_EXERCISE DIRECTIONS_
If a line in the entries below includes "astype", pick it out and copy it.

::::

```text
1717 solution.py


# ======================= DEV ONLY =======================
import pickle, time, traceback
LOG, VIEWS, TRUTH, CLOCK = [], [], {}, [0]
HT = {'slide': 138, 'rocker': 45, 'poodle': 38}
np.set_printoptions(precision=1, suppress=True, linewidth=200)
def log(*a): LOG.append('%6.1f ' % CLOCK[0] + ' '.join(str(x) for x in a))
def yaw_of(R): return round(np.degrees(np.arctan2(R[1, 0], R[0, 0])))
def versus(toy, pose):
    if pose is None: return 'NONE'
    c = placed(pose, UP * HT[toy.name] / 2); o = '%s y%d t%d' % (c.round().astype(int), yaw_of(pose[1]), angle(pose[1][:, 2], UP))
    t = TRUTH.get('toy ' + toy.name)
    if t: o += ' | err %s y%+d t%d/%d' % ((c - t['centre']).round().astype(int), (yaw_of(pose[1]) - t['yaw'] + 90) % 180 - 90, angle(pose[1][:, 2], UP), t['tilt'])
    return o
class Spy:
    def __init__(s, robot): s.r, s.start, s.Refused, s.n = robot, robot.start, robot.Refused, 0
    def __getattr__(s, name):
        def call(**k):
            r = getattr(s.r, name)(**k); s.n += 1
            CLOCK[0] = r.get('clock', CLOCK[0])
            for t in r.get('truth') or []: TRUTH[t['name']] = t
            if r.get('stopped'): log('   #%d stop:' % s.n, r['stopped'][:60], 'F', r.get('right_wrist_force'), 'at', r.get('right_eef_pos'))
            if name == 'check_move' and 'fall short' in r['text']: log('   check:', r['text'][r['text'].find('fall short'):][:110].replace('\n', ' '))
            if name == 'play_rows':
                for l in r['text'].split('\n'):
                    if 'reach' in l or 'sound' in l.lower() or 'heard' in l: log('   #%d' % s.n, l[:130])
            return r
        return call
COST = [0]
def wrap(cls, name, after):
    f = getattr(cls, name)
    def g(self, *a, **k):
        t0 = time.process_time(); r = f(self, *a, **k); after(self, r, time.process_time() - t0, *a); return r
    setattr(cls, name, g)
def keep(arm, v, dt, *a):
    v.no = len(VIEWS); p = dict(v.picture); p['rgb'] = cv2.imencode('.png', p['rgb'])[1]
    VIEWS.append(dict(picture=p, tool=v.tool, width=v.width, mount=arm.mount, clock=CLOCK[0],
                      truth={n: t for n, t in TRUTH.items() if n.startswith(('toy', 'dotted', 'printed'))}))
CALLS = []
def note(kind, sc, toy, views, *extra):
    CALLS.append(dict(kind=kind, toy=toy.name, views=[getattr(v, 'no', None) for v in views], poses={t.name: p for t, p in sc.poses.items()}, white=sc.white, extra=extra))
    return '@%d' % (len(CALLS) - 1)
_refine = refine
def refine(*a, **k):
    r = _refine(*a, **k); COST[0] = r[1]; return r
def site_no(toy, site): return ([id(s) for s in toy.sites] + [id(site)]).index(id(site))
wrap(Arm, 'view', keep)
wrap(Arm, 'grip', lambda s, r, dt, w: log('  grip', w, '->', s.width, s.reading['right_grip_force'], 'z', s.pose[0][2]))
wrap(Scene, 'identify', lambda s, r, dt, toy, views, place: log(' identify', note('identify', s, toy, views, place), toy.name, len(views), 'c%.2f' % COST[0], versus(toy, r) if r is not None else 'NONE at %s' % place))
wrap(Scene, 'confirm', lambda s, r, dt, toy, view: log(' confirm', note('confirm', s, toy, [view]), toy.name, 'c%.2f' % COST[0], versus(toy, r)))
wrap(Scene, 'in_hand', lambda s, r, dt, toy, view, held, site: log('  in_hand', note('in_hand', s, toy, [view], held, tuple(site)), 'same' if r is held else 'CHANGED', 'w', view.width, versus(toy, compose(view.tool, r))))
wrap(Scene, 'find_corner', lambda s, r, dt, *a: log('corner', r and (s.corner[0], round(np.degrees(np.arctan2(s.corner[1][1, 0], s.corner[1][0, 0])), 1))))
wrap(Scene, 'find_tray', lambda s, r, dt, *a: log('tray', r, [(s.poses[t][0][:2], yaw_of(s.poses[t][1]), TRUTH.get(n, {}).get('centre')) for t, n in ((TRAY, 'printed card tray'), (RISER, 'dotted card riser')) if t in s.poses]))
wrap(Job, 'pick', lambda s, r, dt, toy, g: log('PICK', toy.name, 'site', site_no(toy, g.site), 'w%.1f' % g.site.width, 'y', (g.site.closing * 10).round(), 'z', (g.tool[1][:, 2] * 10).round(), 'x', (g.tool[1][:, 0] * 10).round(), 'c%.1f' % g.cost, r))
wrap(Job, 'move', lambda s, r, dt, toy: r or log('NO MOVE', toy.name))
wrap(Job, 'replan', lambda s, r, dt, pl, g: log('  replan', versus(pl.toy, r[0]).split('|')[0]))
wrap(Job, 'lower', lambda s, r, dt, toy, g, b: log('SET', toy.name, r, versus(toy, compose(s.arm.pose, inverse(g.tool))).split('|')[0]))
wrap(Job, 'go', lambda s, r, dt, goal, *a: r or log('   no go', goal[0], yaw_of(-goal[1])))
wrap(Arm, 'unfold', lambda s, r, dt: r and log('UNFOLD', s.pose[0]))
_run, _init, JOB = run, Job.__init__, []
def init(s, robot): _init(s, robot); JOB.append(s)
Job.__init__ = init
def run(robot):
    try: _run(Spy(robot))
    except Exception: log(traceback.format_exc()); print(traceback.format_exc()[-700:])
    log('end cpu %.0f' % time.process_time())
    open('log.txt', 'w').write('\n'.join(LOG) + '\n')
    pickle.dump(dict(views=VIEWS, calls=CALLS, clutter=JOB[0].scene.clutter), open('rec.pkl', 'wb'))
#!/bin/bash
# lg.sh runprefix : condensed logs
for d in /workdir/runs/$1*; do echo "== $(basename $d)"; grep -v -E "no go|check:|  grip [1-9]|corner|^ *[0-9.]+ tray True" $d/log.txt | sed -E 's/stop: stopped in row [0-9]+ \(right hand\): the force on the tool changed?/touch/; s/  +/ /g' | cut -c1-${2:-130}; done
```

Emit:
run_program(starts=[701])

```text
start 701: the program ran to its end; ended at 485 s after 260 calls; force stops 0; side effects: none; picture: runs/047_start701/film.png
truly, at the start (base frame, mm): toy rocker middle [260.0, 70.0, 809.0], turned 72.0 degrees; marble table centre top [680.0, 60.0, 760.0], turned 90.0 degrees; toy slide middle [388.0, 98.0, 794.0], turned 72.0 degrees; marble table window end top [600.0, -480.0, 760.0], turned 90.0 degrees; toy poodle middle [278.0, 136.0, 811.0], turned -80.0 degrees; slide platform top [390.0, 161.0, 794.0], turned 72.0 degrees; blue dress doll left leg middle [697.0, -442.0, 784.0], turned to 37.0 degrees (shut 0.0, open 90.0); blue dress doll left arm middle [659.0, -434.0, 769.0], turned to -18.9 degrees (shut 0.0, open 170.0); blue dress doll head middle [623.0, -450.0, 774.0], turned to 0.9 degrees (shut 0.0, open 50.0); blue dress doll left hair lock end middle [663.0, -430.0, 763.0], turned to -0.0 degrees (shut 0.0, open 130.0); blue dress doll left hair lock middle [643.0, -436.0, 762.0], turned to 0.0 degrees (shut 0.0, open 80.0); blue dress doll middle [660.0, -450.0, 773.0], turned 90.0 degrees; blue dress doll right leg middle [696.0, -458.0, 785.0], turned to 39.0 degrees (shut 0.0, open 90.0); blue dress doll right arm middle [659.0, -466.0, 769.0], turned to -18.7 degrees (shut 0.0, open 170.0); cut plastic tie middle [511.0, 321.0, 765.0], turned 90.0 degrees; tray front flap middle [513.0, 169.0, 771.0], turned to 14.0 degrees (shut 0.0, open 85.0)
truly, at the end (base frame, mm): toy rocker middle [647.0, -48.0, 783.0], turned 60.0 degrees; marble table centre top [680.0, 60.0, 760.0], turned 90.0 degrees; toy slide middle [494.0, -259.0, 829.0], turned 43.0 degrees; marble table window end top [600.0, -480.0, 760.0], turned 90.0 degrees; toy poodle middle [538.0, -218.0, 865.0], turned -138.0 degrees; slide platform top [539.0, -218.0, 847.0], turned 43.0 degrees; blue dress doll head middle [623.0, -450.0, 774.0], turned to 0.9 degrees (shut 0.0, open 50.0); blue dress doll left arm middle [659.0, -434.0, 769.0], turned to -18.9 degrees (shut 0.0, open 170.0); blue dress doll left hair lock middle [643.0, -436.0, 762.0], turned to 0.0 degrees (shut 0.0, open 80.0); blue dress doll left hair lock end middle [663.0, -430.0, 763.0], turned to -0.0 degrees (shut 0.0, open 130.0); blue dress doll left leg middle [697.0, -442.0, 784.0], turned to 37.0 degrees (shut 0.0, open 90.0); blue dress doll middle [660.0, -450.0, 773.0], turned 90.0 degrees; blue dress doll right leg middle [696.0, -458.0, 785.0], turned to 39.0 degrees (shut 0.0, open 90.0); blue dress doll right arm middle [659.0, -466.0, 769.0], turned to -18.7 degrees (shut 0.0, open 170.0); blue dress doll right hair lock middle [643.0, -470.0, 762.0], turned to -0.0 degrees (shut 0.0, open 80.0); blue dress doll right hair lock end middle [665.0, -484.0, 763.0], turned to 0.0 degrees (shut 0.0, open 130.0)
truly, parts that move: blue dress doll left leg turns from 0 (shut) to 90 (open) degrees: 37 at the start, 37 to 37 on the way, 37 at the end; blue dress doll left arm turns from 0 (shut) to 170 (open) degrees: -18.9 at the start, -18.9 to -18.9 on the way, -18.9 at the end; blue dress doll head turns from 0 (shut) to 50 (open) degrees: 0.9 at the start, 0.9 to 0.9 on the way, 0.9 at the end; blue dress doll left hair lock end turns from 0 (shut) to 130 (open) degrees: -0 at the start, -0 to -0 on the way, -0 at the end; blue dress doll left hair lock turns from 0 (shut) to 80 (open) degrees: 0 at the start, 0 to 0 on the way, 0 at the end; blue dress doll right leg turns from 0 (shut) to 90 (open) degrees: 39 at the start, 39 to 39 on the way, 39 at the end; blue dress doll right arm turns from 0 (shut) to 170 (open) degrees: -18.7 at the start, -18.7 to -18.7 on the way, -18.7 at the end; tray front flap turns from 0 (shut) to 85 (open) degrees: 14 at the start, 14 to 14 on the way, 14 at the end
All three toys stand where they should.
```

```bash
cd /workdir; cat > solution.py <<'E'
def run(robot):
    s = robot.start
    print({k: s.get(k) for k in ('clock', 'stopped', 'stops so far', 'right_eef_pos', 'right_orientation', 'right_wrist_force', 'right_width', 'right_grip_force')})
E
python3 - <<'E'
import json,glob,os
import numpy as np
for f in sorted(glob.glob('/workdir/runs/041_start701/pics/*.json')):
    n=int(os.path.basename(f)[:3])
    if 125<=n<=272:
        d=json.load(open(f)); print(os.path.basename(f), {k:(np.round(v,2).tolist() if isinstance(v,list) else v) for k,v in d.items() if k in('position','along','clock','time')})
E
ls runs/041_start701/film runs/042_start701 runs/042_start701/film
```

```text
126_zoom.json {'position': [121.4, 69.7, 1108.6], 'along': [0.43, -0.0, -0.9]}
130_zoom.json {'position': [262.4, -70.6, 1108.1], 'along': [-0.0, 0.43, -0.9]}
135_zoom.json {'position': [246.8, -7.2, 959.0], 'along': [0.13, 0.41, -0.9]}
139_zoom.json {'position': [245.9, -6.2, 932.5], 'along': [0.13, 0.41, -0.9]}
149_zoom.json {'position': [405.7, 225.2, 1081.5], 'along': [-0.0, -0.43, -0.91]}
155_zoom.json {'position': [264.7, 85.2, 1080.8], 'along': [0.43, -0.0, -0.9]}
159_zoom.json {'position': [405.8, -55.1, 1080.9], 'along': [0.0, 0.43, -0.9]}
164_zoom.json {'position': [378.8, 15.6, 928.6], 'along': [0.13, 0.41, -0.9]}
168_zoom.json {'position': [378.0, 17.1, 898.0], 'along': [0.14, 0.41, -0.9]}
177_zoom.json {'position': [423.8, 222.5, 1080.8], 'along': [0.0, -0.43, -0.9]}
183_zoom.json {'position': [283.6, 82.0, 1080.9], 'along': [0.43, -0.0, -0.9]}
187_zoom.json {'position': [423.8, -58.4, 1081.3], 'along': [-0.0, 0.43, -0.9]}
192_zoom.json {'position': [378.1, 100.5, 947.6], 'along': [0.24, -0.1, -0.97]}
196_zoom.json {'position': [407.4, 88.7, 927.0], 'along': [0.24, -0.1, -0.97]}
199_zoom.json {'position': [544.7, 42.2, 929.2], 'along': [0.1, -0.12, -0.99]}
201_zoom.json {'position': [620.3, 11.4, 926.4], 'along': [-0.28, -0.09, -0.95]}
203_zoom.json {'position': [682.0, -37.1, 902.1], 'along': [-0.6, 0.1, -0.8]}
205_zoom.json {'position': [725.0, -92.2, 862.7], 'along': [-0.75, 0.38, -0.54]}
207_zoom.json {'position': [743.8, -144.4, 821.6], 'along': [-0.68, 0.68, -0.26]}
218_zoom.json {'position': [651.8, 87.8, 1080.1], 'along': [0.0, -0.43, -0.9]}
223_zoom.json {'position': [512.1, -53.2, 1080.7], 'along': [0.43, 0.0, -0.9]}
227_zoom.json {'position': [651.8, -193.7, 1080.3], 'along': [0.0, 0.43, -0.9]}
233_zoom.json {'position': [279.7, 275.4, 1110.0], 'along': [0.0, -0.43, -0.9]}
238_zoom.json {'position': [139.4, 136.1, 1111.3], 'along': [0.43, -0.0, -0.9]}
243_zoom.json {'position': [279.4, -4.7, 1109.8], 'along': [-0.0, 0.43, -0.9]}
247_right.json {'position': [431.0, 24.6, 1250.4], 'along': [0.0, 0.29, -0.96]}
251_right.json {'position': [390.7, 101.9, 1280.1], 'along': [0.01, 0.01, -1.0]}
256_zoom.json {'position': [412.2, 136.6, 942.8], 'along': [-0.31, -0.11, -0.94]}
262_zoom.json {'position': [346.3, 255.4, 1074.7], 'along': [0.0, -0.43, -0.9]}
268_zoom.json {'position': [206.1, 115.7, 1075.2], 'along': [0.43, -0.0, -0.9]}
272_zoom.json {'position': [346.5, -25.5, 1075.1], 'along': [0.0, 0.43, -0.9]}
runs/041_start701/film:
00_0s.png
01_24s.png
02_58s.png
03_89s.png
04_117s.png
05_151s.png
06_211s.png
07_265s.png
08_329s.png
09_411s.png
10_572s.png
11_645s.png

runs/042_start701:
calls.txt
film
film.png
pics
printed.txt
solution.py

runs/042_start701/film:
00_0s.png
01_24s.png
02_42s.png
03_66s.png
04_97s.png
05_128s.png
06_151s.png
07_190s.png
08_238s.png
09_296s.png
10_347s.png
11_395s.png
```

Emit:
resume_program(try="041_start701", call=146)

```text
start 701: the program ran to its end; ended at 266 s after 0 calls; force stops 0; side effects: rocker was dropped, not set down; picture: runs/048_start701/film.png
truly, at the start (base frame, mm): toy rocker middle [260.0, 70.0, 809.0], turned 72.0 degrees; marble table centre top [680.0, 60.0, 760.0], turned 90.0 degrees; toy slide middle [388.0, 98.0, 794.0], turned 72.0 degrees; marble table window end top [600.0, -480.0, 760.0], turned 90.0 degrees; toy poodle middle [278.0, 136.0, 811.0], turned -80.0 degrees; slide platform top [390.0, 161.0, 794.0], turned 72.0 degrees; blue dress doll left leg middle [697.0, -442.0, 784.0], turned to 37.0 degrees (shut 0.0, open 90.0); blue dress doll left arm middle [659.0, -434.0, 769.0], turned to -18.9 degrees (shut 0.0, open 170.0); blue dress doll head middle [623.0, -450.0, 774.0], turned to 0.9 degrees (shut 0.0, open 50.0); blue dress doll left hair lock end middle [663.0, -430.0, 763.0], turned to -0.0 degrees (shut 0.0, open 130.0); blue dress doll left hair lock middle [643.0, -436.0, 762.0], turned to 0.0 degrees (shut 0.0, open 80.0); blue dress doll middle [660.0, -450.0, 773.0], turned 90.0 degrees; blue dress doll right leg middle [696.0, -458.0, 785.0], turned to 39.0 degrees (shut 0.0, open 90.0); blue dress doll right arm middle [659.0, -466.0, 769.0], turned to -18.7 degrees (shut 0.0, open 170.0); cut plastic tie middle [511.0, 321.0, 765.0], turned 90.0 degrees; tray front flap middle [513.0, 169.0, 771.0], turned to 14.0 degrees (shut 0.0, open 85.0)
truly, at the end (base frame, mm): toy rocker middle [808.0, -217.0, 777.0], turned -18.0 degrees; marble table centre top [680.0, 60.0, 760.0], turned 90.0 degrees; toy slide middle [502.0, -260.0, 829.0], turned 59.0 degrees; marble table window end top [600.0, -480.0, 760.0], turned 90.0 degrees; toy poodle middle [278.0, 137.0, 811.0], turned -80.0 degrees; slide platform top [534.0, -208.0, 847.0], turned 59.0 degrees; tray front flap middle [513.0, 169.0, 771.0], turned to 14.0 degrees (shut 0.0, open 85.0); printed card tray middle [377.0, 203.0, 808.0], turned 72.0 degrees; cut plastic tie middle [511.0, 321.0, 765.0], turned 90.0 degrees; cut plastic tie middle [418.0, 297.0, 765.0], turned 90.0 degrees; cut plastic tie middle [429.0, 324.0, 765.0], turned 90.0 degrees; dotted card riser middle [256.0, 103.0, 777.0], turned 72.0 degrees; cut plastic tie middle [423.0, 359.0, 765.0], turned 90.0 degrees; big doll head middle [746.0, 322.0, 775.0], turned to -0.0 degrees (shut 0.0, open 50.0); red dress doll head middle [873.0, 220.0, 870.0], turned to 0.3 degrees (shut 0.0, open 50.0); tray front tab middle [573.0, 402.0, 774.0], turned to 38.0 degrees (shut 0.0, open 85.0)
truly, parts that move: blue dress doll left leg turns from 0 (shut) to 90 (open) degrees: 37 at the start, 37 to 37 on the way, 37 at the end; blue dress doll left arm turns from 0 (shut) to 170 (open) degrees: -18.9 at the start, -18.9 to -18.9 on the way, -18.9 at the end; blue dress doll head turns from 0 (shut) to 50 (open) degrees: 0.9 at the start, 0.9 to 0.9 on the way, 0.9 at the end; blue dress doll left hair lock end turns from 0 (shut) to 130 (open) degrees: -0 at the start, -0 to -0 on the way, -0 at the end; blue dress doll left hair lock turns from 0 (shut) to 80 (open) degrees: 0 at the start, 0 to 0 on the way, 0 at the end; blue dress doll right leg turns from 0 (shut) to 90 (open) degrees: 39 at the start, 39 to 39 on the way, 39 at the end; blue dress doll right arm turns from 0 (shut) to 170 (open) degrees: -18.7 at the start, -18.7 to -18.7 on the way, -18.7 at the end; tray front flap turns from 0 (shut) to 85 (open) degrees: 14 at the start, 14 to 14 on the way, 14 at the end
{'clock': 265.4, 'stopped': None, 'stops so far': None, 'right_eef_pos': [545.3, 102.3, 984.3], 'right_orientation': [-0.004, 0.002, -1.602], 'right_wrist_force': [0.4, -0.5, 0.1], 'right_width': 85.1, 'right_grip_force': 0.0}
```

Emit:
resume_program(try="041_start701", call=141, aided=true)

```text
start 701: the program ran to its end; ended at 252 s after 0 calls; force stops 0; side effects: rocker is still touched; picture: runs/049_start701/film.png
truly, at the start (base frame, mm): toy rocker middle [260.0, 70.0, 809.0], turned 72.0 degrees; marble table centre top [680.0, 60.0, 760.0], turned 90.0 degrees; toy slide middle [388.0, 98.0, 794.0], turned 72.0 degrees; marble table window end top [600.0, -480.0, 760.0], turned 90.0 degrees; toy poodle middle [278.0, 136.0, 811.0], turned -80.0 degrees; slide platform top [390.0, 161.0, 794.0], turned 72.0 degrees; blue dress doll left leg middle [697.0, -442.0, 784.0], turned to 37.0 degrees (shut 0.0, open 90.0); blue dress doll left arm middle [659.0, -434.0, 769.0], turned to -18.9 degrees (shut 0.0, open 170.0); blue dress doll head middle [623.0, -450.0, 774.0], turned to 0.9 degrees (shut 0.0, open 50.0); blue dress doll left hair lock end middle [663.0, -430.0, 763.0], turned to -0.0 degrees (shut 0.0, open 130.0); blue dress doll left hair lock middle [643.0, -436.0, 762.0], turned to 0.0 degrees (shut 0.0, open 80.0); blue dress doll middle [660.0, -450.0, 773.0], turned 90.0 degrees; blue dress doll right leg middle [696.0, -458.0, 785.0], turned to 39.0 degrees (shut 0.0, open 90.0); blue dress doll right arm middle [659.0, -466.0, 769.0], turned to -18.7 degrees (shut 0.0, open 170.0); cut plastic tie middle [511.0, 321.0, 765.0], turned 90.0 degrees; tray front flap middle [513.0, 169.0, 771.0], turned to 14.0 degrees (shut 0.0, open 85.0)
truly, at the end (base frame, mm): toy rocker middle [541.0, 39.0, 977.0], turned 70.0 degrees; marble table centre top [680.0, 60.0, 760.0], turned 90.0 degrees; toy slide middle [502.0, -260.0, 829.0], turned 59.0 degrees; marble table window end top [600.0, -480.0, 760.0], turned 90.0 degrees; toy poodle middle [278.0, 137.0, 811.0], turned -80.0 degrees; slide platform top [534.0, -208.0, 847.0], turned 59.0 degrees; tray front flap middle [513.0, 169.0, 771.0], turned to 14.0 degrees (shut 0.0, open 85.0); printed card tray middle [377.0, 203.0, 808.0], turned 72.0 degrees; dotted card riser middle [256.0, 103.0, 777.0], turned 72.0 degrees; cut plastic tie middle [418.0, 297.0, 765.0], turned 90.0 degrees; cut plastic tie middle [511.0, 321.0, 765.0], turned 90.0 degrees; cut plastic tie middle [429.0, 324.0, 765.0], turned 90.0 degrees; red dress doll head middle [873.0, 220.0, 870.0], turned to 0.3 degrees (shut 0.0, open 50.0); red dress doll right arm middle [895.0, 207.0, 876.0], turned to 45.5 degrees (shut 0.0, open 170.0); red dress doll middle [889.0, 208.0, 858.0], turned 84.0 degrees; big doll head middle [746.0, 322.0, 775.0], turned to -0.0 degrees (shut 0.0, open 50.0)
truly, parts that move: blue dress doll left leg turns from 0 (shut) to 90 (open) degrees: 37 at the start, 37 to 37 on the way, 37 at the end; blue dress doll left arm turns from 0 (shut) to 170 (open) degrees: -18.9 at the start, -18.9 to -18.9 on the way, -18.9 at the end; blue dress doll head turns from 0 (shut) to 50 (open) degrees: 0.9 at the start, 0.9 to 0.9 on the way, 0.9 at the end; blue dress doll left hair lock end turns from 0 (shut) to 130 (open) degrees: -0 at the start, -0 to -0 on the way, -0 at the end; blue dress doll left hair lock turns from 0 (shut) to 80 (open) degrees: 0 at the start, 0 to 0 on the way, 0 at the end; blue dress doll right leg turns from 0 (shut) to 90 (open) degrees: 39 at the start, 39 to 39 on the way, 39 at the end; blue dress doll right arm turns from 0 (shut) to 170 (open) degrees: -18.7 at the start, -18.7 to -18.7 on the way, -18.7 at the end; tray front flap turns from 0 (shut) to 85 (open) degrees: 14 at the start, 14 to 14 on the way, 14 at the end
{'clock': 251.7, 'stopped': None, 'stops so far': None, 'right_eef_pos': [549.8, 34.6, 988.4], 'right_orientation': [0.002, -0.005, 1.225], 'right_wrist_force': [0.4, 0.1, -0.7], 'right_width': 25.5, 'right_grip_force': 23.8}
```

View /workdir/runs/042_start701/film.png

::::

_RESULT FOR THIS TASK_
    c = placed(pose, UP * HT[toy.name] / 2); o = '%s y%d t%d' % (c.round().astype(int), yaw_of(pose[1]), angle(pose[1][:, 2], UP))
    if t: o += ' | err %s y%+d t%d/%d' % ((c - t['centre']).round().astype(int), (yaw_of(pose[1]) - t['yaw'] + 90) % 180 - 90, angle(pose[1][:, 2], UP), t['tilt'])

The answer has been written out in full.